Drawbacks of in-unit laundry
Of course, in-unit laundry facilities aren't without fault. They're costly, they require more upkeep, and they also add serious risk to your property.
Here's a deeper look at some of the drawbacks of an in-unit washer and dryer:
For one, there's the cost to consider. Washers and dryers aren't cheap, and if you're footing the bill for the utilities, it will add to your expenses. When you throw in the annual maintenance and repairs you'll likely have to make, you're looking at a pretty hefty bill for adding those appliances to your property.
In-unit laundry facilities are going to require additional hands-on effort on your end (or, at the very least, from the property manager you've hired). There will be repairs to handle, regular maintenance to keep up with, and, of course, the initial install and setup of the appliances. If you have a large property with several units, that could amount to a pretty significant amount of work -- both upfront and on a monthly basis.
Potential for damage
Washers and dryers come with an inherent layer of risk. Water supply lines can break and cause flooding, dryer vents can get blocked and pose a fire hazard, and any number of issues can occur that threaten your property and cause costly or even permanent damage. If you do consider an in-unit laundry facility, make sure you have adequate property insurance, and always ask for a decent-size security deposit just to be safe, as this can help offset any damage the tenant might do to the appliances or laundry area.
An alternative: Community laundry rooms
If you're an apartment or multifamily property owner, then a coin-operated community laundry room can be a solid alternative to in-unit options.
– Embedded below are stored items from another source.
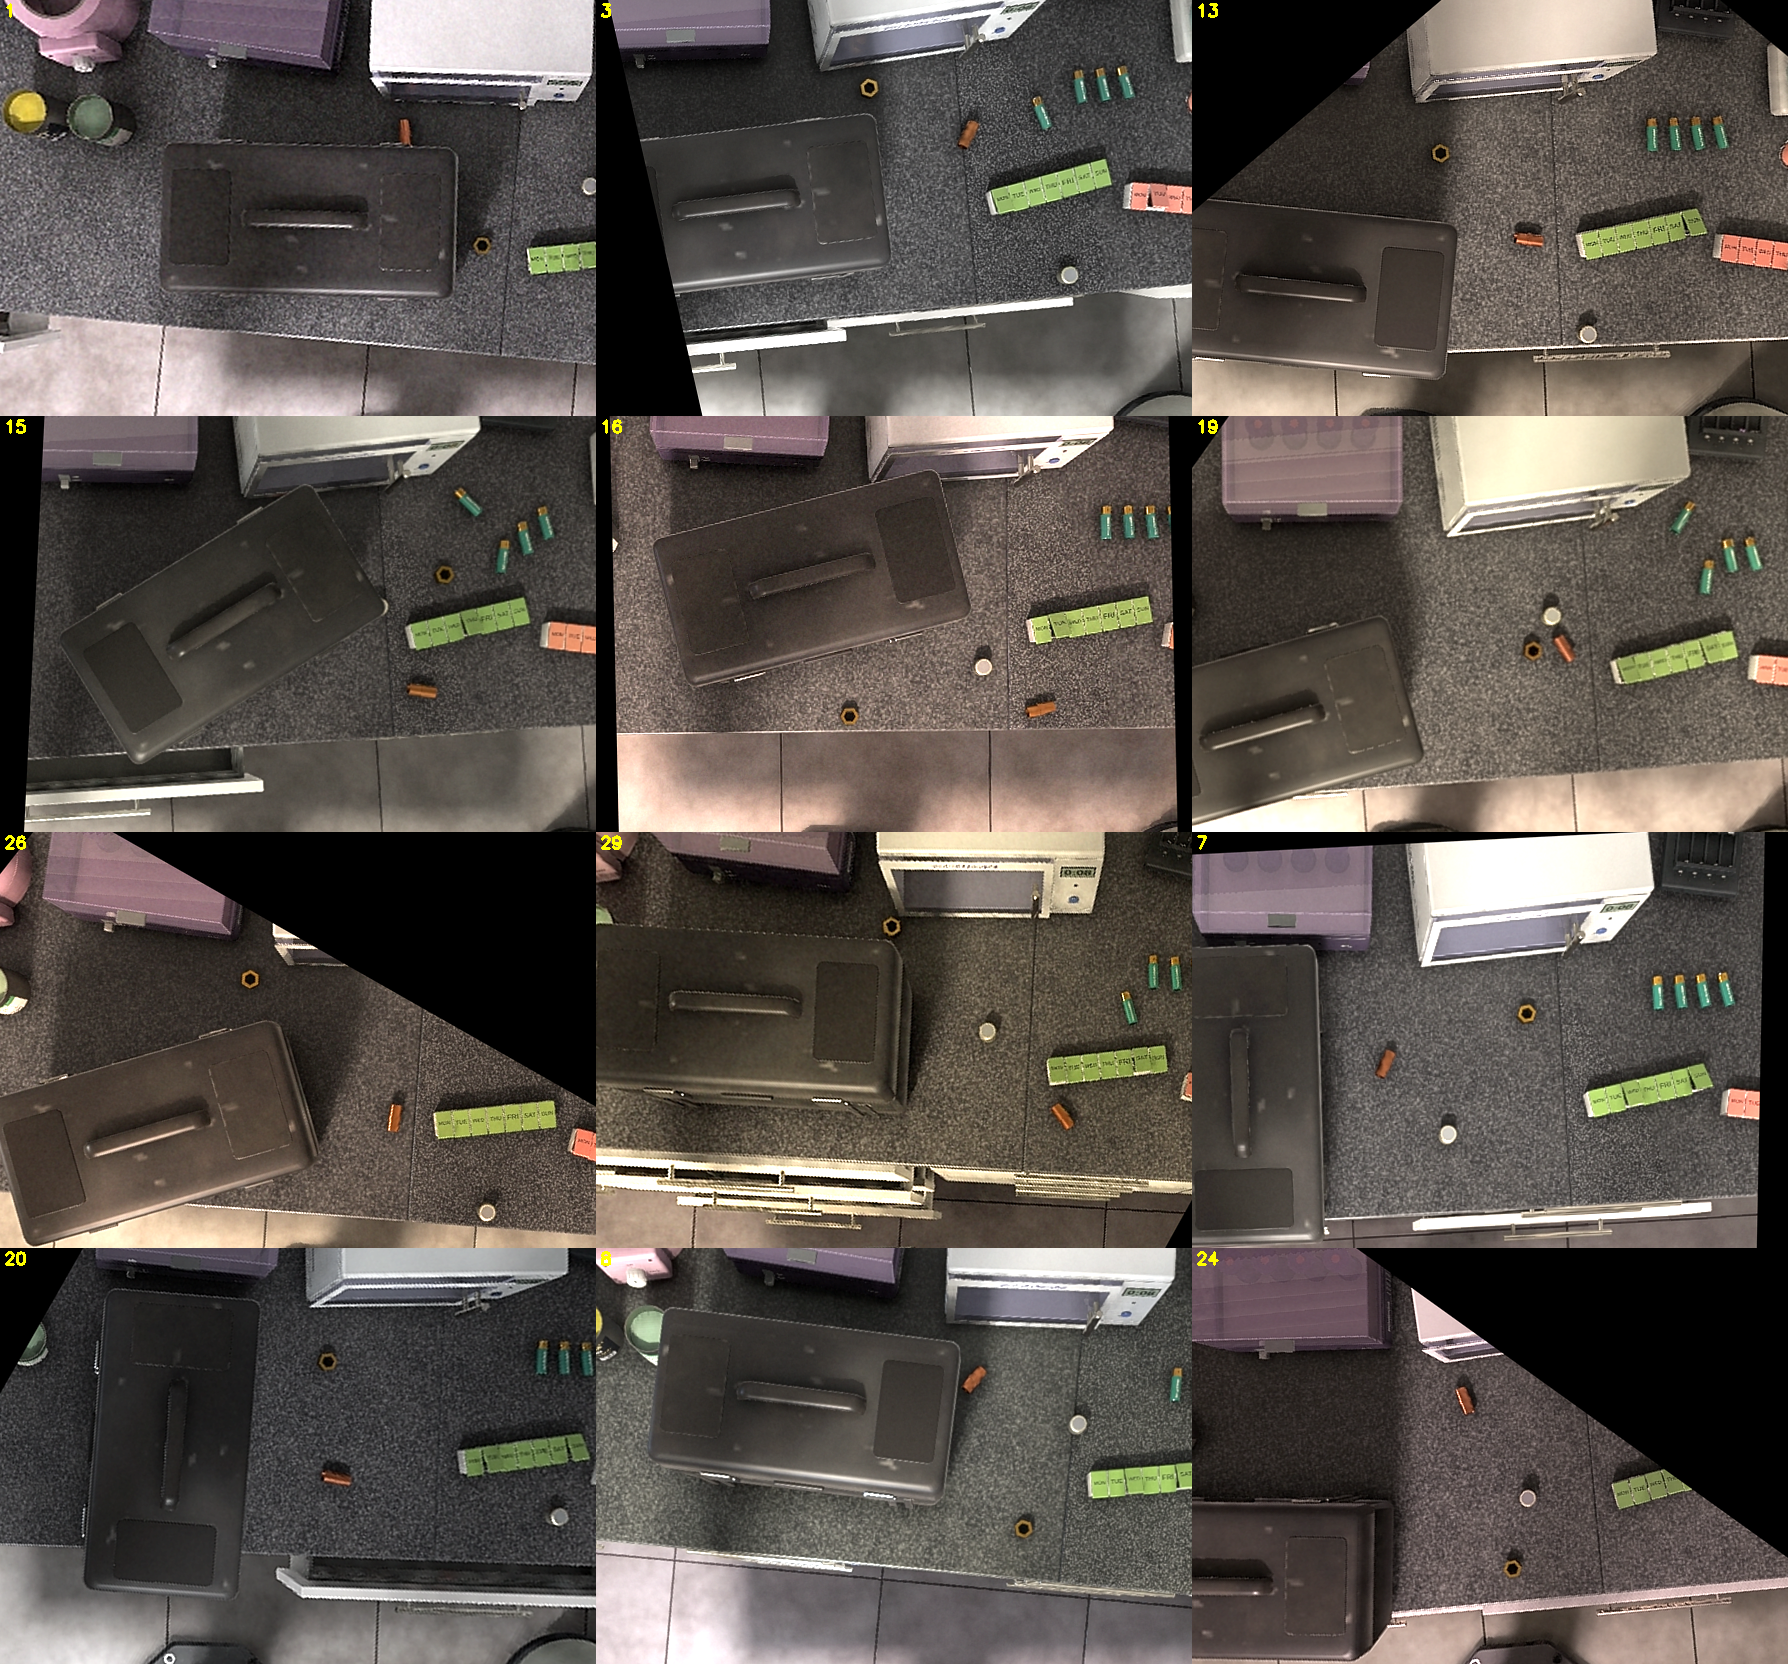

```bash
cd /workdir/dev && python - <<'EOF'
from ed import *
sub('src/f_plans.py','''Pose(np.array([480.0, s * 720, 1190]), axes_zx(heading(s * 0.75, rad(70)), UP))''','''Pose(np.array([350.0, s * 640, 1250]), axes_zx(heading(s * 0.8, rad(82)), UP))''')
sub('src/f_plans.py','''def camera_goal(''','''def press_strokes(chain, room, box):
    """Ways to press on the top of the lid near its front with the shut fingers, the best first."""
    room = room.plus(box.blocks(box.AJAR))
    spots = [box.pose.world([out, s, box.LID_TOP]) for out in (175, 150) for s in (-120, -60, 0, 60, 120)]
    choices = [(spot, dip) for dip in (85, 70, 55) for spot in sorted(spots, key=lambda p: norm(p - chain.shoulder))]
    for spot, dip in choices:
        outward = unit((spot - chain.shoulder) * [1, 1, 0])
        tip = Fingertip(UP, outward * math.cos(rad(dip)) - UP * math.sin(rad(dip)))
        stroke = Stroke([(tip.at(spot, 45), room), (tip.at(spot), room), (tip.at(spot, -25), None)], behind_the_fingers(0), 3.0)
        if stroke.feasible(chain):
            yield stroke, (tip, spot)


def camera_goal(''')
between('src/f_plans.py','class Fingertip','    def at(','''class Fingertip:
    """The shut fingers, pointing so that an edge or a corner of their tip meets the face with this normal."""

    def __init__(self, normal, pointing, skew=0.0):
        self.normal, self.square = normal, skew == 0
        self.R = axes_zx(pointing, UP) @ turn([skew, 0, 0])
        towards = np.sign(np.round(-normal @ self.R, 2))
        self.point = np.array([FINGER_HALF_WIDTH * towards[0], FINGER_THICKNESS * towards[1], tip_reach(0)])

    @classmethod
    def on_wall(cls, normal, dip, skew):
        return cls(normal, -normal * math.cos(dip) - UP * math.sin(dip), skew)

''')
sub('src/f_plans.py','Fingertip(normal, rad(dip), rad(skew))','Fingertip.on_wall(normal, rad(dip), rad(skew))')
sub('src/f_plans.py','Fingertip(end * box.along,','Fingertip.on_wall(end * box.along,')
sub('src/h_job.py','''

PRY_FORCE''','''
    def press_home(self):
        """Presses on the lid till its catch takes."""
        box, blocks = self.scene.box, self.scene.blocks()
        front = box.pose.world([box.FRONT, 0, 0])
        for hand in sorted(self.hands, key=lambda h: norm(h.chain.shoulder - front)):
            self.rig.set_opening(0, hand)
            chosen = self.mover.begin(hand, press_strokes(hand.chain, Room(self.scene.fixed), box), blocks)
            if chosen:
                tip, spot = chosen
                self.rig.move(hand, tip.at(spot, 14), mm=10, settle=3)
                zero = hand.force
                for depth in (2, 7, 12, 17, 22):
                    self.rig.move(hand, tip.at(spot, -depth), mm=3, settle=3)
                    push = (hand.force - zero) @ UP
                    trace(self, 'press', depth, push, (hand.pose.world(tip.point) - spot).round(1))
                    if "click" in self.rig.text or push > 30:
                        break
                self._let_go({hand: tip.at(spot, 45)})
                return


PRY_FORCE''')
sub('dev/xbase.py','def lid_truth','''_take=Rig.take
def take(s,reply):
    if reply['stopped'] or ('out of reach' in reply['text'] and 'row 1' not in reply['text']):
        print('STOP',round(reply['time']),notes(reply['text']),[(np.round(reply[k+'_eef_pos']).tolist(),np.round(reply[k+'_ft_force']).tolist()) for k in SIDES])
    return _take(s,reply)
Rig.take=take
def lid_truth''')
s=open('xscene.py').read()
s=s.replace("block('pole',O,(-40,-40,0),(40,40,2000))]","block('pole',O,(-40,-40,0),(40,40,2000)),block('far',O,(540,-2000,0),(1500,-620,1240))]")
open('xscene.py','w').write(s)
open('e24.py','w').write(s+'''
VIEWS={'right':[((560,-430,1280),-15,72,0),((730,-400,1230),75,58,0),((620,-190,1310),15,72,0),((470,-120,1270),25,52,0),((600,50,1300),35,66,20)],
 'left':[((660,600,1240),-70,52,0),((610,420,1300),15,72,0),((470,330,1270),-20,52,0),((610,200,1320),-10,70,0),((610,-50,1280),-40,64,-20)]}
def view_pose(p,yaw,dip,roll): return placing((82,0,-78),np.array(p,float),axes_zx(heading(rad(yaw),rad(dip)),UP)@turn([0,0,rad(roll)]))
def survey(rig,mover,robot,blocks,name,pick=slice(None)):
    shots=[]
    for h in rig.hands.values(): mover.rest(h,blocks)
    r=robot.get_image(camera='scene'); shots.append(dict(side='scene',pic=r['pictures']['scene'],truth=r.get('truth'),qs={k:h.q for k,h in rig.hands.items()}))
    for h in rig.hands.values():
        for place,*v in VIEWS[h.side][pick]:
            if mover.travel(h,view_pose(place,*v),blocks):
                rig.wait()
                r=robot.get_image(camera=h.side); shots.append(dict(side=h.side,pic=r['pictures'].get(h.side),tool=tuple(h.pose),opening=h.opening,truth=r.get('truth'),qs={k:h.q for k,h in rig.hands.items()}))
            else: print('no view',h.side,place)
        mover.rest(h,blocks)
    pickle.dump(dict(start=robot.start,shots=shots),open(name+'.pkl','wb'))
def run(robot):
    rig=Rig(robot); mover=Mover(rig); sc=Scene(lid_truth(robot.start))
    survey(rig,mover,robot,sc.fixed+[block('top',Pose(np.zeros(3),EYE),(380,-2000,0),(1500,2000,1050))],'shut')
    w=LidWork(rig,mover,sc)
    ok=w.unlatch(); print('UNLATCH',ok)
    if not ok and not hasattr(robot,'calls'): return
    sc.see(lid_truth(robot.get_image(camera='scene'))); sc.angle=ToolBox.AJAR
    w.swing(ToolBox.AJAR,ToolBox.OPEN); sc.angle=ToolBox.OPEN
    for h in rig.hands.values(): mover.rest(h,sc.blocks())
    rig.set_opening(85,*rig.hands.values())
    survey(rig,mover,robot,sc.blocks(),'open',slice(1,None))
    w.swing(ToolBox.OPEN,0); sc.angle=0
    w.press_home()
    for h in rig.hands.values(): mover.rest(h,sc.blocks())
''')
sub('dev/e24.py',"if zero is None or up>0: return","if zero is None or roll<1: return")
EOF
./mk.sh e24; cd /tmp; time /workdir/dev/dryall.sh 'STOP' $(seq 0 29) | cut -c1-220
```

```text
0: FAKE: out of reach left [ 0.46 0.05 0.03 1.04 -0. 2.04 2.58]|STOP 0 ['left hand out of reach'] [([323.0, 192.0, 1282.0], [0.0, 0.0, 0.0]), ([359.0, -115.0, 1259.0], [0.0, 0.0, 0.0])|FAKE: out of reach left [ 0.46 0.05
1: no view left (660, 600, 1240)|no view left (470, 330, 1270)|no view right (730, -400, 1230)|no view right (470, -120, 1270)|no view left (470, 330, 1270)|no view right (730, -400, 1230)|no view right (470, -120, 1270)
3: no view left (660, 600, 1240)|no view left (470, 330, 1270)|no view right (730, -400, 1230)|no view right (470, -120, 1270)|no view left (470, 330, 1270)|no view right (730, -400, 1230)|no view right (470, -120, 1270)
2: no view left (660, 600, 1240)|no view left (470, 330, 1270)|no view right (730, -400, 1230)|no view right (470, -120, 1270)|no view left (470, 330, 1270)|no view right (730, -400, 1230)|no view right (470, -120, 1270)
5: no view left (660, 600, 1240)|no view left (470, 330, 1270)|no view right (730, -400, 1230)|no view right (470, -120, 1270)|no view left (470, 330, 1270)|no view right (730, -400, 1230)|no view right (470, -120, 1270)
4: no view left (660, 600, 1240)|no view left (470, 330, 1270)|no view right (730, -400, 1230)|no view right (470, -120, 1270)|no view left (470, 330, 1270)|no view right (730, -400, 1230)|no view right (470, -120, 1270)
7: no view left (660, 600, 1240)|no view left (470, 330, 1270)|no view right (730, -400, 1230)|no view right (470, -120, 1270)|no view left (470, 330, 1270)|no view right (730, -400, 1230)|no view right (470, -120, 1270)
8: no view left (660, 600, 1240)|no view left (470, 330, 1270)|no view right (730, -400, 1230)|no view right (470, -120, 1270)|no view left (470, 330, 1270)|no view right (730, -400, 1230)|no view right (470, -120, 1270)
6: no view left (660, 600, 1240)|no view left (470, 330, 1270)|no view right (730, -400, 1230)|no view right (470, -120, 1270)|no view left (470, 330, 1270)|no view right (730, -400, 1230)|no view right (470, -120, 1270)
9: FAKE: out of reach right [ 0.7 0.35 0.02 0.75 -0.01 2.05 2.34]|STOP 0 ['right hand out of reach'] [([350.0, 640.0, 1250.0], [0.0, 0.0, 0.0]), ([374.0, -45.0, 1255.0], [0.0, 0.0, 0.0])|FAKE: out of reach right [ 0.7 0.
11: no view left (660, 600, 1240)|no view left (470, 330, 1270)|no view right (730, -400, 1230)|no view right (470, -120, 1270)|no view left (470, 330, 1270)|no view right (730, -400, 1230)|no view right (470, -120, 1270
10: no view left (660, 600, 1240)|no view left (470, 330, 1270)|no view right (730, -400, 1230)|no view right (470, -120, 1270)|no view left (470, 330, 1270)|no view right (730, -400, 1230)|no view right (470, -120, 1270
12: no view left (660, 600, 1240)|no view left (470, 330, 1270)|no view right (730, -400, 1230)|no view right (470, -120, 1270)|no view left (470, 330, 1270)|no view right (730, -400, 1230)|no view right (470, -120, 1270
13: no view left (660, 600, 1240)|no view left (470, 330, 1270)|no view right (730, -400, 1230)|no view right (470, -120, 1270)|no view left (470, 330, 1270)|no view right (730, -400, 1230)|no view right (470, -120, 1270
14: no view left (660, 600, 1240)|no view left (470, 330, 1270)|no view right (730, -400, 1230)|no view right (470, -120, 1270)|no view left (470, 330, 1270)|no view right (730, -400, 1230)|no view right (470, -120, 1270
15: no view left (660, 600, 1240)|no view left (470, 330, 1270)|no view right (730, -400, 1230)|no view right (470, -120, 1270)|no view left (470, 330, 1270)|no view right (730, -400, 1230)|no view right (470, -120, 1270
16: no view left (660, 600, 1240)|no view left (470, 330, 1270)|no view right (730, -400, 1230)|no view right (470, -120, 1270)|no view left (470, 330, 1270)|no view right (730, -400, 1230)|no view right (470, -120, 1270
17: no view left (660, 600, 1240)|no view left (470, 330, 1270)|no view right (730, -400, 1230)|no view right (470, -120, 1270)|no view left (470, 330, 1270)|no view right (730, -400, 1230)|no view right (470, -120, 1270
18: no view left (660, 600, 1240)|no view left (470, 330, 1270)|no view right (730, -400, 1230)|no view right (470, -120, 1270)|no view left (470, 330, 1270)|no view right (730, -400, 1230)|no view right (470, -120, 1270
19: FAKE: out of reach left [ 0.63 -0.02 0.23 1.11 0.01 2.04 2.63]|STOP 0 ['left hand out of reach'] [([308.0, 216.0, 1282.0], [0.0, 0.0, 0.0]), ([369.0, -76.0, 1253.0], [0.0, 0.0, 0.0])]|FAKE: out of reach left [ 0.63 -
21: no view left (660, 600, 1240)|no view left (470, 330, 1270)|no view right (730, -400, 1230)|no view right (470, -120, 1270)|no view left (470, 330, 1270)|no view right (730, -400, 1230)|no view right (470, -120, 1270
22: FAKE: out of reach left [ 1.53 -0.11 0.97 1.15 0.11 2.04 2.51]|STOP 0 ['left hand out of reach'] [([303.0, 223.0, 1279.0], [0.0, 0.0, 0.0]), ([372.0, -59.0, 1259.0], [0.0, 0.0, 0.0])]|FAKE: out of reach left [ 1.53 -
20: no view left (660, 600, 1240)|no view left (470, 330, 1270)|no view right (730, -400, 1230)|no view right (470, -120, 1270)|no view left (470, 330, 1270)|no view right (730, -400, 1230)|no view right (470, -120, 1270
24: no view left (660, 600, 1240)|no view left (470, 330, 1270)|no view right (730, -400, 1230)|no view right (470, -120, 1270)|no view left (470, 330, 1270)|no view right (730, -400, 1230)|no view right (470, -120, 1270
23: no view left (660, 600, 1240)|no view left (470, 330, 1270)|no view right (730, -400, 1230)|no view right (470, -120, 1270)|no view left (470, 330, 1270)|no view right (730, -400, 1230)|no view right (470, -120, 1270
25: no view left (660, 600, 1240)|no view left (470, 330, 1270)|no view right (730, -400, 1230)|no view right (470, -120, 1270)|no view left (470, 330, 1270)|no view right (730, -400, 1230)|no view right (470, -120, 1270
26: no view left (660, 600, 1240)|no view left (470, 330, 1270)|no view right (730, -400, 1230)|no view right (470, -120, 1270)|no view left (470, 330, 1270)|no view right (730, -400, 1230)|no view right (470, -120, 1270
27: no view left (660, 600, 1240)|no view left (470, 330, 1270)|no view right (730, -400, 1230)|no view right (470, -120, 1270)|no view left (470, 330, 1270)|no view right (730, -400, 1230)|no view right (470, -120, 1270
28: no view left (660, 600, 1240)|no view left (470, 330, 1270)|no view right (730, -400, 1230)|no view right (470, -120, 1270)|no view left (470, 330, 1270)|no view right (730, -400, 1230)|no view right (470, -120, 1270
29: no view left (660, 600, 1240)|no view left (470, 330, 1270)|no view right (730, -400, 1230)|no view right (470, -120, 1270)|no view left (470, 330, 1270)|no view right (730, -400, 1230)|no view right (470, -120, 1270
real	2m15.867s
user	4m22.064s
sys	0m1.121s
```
These can not only provide a nice source of added income but also offer a place for renters to gather and socialize, adding to the sense of community on your property. This could even lead to more long-term tenants and fewer vacancies.
The downside here is that you'll need to maintain the room, including all the washers and dryers it contains. And because the appliances will get more use than traditional, in-unit ones would, they'll see more wear and tear. They also might require replacement more frequently.
What to consider
Ultimately, there's no hard and fast answer here. The decision to install an in-unit laundry facility (or a community laundry room) is a big one, and it depends largely on individual factors.
You'll want to take into account things like:
- Your budget: Can you afford the initial costs, as well as the upkeep and maintenance expenses?
- Your utility bill situation: Do you or your tenants pay the utility bills on the property?
- Bandwidth: Do you have the time and energy to handle the maintenance requests that could come with the washer and dryer? Does your property manager?
- Comparable properties: Do other properties and rental units in the area have laundry facilities?
Your future goals should also play a role. How long do you plan to hold the property? Is flipping or selling it in the cards? These can all influence whether adding in-unit laundry facilities is the right move for you.
The bottom line
Though in-unit laundry facilities can certainly offer some benefits for landlords and real estate investors, they aren't right for everyone. Before you opt to add one to your property, make sure you have a good handle on your budget, your bandwidth for upkeep and maintenance, and the state of comparable homes in the area.
And unless you're flipping the property, don't feel like you need to make the decision immediately. There's always the opportunity to add an in-unit facility down the line, either between tenants or during your next renovation. If you're not sure it's the right move now, make it a point to reevaluate six months from now or when your tenant's lease is up. Your budget, as well as the market around you, could change significantly by then.